SAN FRANCISCO (Reuters) - The Nobel-winning medical science that points the way to a cancer cure was sparked by curiosity, not business sense, a new laureate said on Monday.

Elizabeth Blackburn won the Nobel prize for medicine together with Carol Greider and Jack Szostak for work on the existence and nature of telomerase, an enzyme that helps prevent the fraying of chromosomes and is core to new work on aging and cancer.

Federal research grants made the work possible, and that money is becoming more important as the California public education system which nurtured the science struggles with budget cuts that will probably reduce the wages of Blackburn and her colleagues.

Now a professor of biology and physiology at the University of California, San Francisco, Blackburn's federal grant application had proposed understanding how the ends of the chromosomes worked.

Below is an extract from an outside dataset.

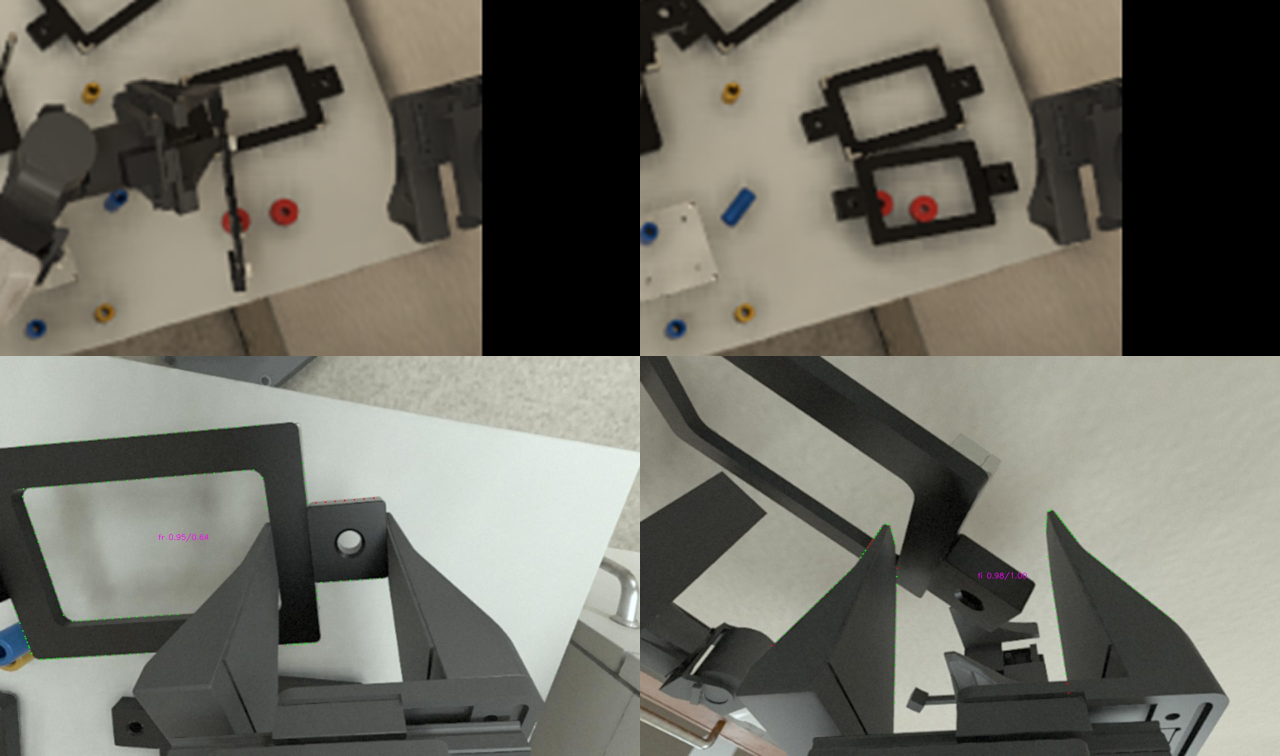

"I was just following my nose," she told a news conference after the announcement of her prize by the Nobel committee in Stockholm. "That would look pretty bad in a business plan," she said, noting that basic research is long and costly.

Blackburn's work in the field dates to the late 1970s, and about three decades later a therapy based on the enzyme is in trials by biotech firms Merck and Geron.

Now the University of California system is chopping salaries and raising the fees that have made it unusually affordable, raising questions over whether Blackburn and her colleagues will face wage cuts for future research.

"Get a Nobel prize, have a pay cut," quipped Blackburn. "It sort of breaks my heart to see it being under attack."   Continued...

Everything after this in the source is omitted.